海外wikipediaによると”可能なかぎりヘヴィで残忍なサウンドを目指した”そうで、デスコアの急先鋒としてすぐに脚光を浴びることになったデビュー作。暴虐であることが生きる道であり、大人への近道(当時のBMTHは10代)。
首謀者であるVo.オリバー・サイクスは、ギャーギャー系スクリームとヴォォヴォォ系のグロウルを主戦に、クリーンボイスは本作でほとんど使っていません。
サウンドはAt The Gatesに影響を受けたと話す通りに、北欧メロデスにせまる鋭く重いギターリフが中心で散弾銃のようなドラミングが加勢。なかにはスラッシュ~メロパワ寄りのピロピロ系ギターソロやツインリードを効果的に配しています。
代わりにメロデス勢にある叙情性を放棄しており、メタルコア譲りのブレイクダウンで凶悪なノリを召喚。やめてもうライフはゼロよって訴えても容赦せず。獣性や肉食という言葉がしっくりくる本能で向かう野蛮さがあります。
唯一、#9「15 Fathoms, Counting」の全編アコースティックで2分ほど激しさは凪ぎますが、メロディというご褒美を与えるのはここ以外になし。
#1「Pray for Plagues」から#10「Off the Heezay」まで残虐な楽曲がそろい、若者たちが覇権を取ろうとする野心に満ちています。音楽性をガラリと変えてからのBMTHファンが聴くとピンチしか訪れないから注意。
Suicide Season(2008)
2ndアルバム。全10曲約42分収録。Arch EnemyやAt The Gatesなどを手がけた経験を持つフレドリック・ノルドストロームがプロデュース。日本では本作から国内盤が欠かさずリリースされていくことになりました。
タイトルは直訳すると”自殺の季節”。ですが前作のデスコア肉食獣路線から、本作ではストレートな訴求力を持つメタルコア要素が強まっています。
オリバー・サイクスはグロウルの比率を減らして歌うスクリームをメインに据える。そしてプログラミングによるデジタルなトーンが新要素として加わる。キャッチーなつかみとクールさが楽曲に伴うようになりました。
それでもConvergeのような変則的な高速駆動をみせるし、非情なブレイクダウンもあり。血しぶき合戦のような物騒さはなくなりましたが、激しさのプレゼンテーションは新たな方法を取り入れることで多くの支持を得る結果へ。

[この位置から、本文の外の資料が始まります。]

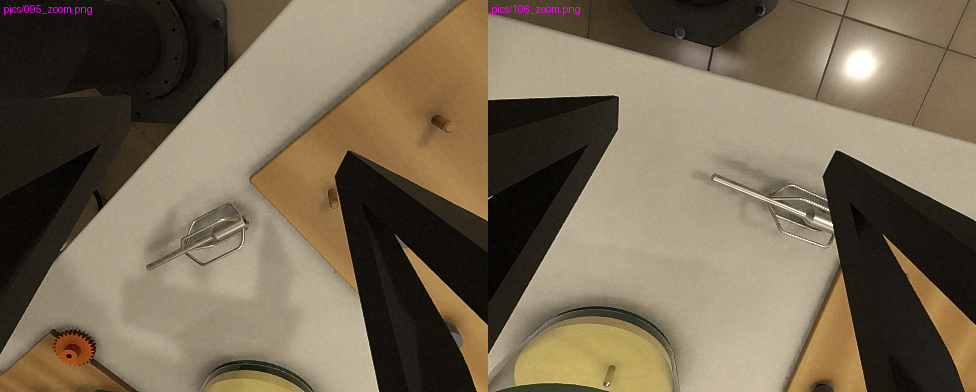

#2「Chelsea Smile」や#8「The Sadness Will Never End」が持つドラマティックな激しさ、8分に及ぶ表題曲#10「Suicide Season」のポストメタル的な波動が押し寄せる展開に身も心も持っていかれます。
なお本作は、英国ロック誌・Kerrang!が2011年に発表した”史上最もヘヴィなアルバムTOP50″において第21位にランクイン。
There Is a Hell Believe Me I’ve Seen It. There Is a Heaven Let’s Keep It a Secret.(2010)
3rdアルバム。全12曲約53分収録。引き続きフレドリック・ノルドストロームがプロデュースし、Skrillexが追加のプログミングやバッキング・ヴォーカルで参加。
”神は信じていないんだけど、天国と地獄はあると思っている。誰もが心の中に闇を抱えているだろう。それと同じように幸せを感じることや感謝する気持ちも持っているはずだ。それらをひとつに合わせたのがこの作品なんだよ”と激ロックのインタビューでオリバーは答えます。
音楽的にはメタルコアの鋭く重いエッジを維持しているものの、デジタルな装飾だけでなくストリングスや女性コーラスで荘厳な彩りを加え、キャッチーなコーラスワークも目立つ。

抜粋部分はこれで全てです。